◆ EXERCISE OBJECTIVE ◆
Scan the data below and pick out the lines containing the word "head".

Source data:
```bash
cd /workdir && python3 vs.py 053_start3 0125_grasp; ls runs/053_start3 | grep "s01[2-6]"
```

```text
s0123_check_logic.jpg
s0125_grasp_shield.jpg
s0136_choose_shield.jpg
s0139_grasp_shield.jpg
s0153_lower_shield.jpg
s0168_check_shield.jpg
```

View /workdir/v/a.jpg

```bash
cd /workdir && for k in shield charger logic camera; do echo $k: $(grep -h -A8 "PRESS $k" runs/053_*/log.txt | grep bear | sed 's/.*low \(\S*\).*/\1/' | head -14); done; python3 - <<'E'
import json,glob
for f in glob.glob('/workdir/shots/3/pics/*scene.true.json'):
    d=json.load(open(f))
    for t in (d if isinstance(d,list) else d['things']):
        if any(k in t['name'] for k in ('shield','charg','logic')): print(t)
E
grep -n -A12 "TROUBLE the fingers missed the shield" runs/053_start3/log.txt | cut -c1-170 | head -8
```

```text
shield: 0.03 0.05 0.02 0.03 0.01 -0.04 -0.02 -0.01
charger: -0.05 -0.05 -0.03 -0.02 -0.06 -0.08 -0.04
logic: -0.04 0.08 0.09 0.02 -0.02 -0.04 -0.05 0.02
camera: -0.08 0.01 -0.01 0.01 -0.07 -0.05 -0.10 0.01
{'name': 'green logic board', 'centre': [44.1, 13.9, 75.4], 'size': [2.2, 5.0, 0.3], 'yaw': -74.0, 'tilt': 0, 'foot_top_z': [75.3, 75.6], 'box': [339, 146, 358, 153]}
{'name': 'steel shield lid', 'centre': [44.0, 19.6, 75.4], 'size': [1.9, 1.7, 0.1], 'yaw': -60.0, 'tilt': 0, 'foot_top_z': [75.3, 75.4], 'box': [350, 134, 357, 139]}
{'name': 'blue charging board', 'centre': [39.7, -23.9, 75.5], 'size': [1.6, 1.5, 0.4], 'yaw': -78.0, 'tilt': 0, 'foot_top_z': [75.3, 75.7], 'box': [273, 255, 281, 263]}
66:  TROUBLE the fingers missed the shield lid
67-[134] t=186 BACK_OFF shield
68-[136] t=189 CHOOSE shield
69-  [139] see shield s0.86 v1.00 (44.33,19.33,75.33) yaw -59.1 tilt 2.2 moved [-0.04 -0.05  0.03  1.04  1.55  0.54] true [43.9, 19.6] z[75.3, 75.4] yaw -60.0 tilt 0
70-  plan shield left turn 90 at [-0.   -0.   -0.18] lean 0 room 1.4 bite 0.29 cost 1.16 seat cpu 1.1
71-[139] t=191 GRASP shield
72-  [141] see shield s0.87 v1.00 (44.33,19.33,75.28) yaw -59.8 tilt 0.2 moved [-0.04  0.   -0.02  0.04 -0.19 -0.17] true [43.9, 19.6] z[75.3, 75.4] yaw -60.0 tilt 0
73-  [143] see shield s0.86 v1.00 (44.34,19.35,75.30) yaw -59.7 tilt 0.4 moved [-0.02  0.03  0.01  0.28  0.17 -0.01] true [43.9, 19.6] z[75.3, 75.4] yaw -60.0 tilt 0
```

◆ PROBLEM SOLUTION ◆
cd /workdir && for k in shield charger logic camera; do echo $k: $(grep -h -A8 "PRESS $k" runs/053_*/log.txt | grep bear | sed 's/.*low \(\S*\).*/\1/' | head -14); done; python3 - <<'E'
grep -n -A12 "TROUBLE the fingers missed the shield" runs/053_start3/log.txt | cut -c1-170 | head -8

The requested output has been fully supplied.